Anyway, my friend had copied the program–which was many, many floppy disks–from the high school computers (I wouldn’t surprised if he was allowed to do it or the teachers at least looked the other way) and when I got a computer of my own, he lent me all the disks to load it on there. The clip art list was one I compiled over hours of inserting graphics onto a page and then writing down ther numbers. I know if I even used the clip art, but I do know that I used Arts & Letters to create a template for mix tape labels.
Next is more poetry but by other people, printed out and taped into the book. This was 1995-1998, so we are talking really early Internet where websites were sparse and people would just put whatever up there using whatever ability they had in a chaos of formats. These types of poems would eventually find their way onto livejournal and tumblr decades later. I’m not sure what the source is for “Coffee Stains From Hell” and Googling it turns up nothing; it’s a piece of early Internet ephemera.

Finally, there is a “good” poem I wrote called “1:43 a.m. Diner Napkin Conversation”, which I wrote … on a napkin. And I was the type of lameoid who would write a draft of a poem about a diner napkin on a napkin on purpose.

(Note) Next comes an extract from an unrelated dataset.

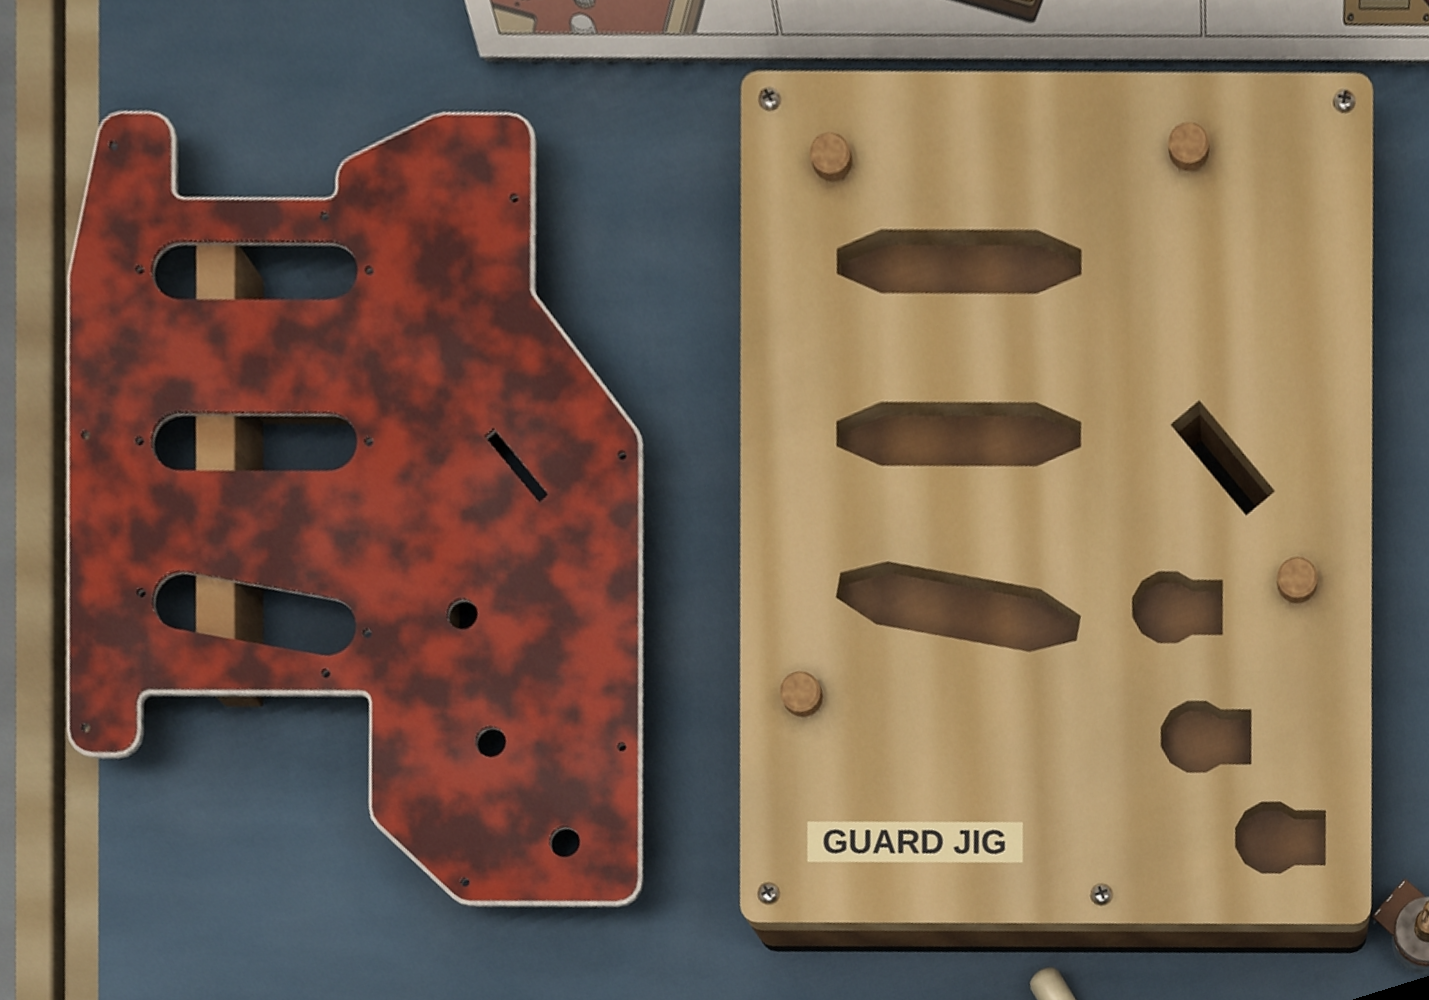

But this was one that I actually used in my sophomore year creative writing poetry class and after workshopping it, came up with this:
1:43 a.m.
(Conversation on a Diner Napkin)Rain falls to the sidewalk
beside a lonely crowded roadside diner,
where I’m wondering what it was about her
that could have stopped the world for so long.The exact handwriting, shape of numbers–
lines a paper napkin
with her phone number
in faded gray pencil and that smudge
always a backdrop for conversation.And smiling.
I remember smiling
and she did the same
even though the music stopped
and the words were erased
by the rain ticking off my umbrella
into the night.
So not everything in the notebooks are embarrassing.
The college years journal ends in 1998 and doesn’t pick up until 2000. I am either missing a notebook or simply didn’t keep one during 1999, although I know that I was definitely writing throughout that year. And like I said, I feel a lot of legitimate embarrassment over what’s in here, but I guess if you say you were fully formed even in college, you are definitely lying to yourself or someone else.